A new study compares the lifetime greenhouse gas emissions (GHG) of different heavy-weight vehicles in Europe, by analyzing fuel production and consumption as well as manufacturing emissions. As the EU races to achieve climate neutrality by 2050, the transport sector increasingly draws attention as its responsible for almost 30% of EU GHG emissions, according to the ICCT fact sheet. Heavy-duty vehicles (HDVs) such as commercial trucks and buses contribute to 26% of these transport emissions.
Overall, EU GHG emissions are decreasing continuously, but a briefing by the European Environment Agency (EEA) shows that the HDV category is an outlier. Increases in demand for freight transport mean that CO2 emissions are increasing annually since 2014, with the exception of pandemic lows.

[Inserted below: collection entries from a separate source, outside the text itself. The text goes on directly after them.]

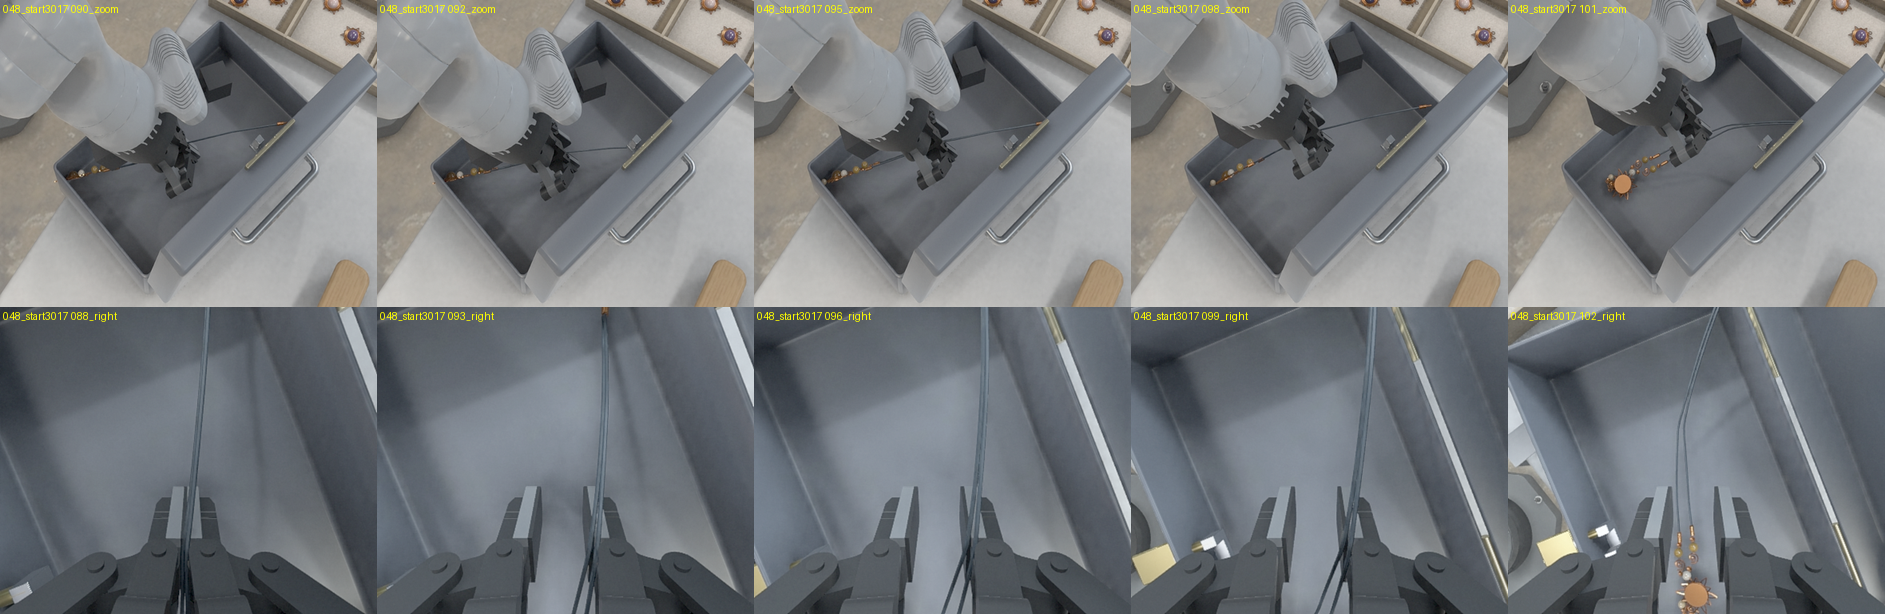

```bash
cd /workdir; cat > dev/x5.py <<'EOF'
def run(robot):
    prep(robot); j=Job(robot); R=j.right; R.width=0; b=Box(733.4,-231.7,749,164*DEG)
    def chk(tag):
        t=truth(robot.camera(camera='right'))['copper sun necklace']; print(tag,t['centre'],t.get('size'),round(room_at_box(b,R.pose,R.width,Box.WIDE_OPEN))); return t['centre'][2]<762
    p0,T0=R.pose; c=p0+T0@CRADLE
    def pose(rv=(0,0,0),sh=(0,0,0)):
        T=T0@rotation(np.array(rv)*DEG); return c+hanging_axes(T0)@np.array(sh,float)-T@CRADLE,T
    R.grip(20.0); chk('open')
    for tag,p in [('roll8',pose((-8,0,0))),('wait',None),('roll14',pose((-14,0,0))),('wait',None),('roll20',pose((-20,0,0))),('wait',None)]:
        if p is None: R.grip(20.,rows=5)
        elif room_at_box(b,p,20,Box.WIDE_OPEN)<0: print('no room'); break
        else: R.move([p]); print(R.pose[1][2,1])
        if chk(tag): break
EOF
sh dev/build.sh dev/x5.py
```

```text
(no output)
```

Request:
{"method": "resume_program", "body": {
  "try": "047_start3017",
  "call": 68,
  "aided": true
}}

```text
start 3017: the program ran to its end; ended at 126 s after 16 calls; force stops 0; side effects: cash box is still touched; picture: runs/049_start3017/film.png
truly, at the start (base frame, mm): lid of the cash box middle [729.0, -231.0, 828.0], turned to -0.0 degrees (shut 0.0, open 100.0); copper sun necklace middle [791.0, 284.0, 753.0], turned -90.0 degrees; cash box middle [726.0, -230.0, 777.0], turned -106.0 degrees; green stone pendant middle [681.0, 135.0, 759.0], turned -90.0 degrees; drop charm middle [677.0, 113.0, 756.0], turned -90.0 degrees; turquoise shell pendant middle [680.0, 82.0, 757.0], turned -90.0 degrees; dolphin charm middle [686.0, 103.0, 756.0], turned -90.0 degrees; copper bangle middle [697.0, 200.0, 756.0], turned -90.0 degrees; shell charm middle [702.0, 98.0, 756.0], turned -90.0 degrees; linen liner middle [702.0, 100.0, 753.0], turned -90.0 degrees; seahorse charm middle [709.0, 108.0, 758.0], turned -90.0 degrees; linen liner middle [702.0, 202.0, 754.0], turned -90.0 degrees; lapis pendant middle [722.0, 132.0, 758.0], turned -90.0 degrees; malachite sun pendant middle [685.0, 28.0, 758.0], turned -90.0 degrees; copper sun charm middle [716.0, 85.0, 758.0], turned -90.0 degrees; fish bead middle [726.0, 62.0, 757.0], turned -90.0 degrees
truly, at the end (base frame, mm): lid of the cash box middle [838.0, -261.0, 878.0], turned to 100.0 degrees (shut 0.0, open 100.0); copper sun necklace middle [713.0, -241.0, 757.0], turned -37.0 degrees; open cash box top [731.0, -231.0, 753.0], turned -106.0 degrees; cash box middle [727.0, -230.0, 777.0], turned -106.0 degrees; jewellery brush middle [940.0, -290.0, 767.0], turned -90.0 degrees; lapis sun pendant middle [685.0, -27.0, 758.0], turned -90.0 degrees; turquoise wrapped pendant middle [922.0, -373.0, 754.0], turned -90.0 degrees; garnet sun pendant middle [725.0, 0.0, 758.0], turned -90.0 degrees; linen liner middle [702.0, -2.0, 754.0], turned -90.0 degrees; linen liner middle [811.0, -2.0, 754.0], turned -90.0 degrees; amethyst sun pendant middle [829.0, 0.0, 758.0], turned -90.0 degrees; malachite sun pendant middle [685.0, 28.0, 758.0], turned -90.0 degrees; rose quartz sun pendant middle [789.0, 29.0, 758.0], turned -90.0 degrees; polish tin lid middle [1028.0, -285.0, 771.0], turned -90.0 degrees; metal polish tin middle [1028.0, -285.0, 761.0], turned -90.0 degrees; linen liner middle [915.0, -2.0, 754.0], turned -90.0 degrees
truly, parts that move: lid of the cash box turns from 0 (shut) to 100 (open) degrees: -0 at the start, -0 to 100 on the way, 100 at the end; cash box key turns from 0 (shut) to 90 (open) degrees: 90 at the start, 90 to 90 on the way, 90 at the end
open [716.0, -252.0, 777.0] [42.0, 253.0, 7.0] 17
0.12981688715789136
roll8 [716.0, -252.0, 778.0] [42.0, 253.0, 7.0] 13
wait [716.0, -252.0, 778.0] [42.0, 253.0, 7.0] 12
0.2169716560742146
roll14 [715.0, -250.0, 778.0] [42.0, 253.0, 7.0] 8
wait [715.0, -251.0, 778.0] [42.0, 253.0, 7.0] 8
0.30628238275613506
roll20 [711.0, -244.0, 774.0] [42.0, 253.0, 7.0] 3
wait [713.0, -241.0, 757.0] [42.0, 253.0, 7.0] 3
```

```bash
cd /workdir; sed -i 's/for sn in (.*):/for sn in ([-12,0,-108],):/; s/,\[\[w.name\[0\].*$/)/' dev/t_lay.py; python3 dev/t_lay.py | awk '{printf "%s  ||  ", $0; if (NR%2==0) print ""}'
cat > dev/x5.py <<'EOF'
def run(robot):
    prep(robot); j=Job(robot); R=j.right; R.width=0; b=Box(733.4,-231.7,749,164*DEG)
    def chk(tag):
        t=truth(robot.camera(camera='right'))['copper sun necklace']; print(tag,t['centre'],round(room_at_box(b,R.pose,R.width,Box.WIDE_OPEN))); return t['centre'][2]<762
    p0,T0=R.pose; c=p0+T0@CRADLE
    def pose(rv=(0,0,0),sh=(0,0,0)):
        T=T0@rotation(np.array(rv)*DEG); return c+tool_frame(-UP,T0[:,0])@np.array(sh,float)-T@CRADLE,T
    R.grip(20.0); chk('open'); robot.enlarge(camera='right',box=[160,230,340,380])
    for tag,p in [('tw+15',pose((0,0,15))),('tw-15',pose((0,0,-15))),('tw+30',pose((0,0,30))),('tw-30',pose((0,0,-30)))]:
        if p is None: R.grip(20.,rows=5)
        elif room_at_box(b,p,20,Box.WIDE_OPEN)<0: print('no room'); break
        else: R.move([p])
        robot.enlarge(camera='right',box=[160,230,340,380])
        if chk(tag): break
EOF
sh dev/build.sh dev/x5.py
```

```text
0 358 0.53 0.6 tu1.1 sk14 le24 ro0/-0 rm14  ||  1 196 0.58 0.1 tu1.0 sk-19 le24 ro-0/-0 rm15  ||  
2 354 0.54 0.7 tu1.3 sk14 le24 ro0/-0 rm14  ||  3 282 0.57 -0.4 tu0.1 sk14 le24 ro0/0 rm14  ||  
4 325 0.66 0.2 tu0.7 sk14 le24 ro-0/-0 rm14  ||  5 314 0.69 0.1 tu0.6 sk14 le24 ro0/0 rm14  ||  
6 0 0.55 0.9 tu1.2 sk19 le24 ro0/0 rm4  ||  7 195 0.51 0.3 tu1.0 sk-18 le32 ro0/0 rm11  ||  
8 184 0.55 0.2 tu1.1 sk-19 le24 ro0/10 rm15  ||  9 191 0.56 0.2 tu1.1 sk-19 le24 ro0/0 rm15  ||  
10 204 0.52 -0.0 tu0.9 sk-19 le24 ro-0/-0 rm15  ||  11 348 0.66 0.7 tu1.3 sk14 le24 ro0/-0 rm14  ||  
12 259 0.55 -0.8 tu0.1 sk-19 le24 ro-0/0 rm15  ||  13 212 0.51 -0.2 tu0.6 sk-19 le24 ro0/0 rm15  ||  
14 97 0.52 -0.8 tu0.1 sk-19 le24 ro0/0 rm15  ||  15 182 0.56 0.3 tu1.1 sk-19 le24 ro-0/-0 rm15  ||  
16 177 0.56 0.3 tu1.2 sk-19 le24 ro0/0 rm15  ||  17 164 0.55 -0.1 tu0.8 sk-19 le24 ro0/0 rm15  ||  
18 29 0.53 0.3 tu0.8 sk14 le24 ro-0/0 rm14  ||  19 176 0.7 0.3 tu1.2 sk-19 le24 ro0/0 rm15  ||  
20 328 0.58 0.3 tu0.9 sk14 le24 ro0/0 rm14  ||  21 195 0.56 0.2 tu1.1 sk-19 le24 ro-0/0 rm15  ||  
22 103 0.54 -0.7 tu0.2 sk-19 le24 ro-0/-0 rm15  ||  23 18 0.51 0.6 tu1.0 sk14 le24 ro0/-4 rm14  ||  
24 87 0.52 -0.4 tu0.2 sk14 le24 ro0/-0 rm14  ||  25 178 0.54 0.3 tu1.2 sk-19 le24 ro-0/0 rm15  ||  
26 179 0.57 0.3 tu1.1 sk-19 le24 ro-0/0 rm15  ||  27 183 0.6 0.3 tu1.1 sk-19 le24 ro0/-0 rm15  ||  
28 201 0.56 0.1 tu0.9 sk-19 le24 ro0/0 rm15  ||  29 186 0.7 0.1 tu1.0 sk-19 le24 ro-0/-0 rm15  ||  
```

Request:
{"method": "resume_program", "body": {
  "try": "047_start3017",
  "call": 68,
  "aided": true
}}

There has been steady improvement in efficiency for HDVs, but the EEA freight transport demand is outpacing the gains made from efficiency measures. Future policy measures are crucial because the transport sector is under pressure to reduce GHG emissions by 90% to meet the climate neutrality goal.
Intended to provide research and analysis to environmental regulators, this inaugural report by the International Council on Clean Transportation (ICCT) breaks down HDV categories into precise categories by combustion, electric, and hydrogen design. In the graph below, the steep drop-off from diesel, natural gas, and biofuel combustion engines is obvious, as manufacturing contributes marginally to the overall picture.
Key findings include:
- Battery electric HDVs outperform their diesel, hydrogen, and natural gas counterparts in reducing GHG emissions over their lifetime.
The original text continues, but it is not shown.